Nomeado em 11 de janeiro de 2024, Arthur Cerqueira Valério teve atuação central na gestão do MME, sendo um dos principais articuladores da implementação das políticas públicas conduzidas pelo ministro Alexandre Silveira. À frente da Secretaria-Executiva, desempenhou papel fundamental na coordenação administrativa, institucional e técnica do ministério, assegurando eficiência à execução das diretrizes estabelecidas pelo ministro. Durante sua gestão, participou ativamente do processo de modernização do marco legal do setor elétrico, com foco na abertura do mercado de energia, no reequilíbrio setorial e no fortalecimento da competitividade, em consonância com a visão do ministro Alexandre Silveira.

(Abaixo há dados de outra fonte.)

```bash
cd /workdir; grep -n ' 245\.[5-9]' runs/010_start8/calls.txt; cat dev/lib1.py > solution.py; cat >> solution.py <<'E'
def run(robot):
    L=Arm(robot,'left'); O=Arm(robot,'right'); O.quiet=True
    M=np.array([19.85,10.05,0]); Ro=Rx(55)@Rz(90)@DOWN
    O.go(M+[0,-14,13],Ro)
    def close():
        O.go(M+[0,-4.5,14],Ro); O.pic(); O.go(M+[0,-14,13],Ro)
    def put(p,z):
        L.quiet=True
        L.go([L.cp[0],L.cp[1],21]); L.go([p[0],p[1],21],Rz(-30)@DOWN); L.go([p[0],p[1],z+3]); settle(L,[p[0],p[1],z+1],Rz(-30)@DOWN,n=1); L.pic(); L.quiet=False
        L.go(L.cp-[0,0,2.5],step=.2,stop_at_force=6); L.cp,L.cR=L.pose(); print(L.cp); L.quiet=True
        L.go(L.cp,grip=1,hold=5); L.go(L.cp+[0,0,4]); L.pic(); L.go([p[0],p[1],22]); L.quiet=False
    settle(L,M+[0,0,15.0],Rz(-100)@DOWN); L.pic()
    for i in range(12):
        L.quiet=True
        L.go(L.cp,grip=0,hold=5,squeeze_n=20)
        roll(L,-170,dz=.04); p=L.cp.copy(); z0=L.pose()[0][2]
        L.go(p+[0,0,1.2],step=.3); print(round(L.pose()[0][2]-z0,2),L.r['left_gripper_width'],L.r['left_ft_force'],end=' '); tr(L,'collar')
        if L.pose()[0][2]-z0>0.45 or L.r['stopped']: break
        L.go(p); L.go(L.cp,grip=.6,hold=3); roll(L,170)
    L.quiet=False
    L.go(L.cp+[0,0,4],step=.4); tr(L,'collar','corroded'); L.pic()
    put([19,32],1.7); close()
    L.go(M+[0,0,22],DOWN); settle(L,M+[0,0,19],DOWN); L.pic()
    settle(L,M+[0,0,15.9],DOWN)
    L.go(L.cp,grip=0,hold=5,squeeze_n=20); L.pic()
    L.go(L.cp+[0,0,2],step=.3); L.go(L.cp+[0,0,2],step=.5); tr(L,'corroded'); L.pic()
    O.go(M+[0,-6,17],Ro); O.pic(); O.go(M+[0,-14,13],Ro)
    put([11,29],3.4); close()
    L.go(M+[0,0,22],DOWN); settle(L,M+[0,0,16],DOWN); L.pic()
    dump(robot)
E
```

Arthur Cerqueira também teve papel relevante na implementação de programas estruturantes prioritários da atual gestão, como o Combustível do Futuro, Luz do Povo, Gás para Empregar, além dos marcos legais do hidrogênio de baixo carbono e das eólicas offshore. Essas iniciativas têm como eixo central a transição energética justa, a atração de investimentos, o estímulo à indústria nacional e a criação de oportunidades de trabalho, ao mesmo tempo em que contribuem para a redução de emissões e o crescimento econômico sustentável.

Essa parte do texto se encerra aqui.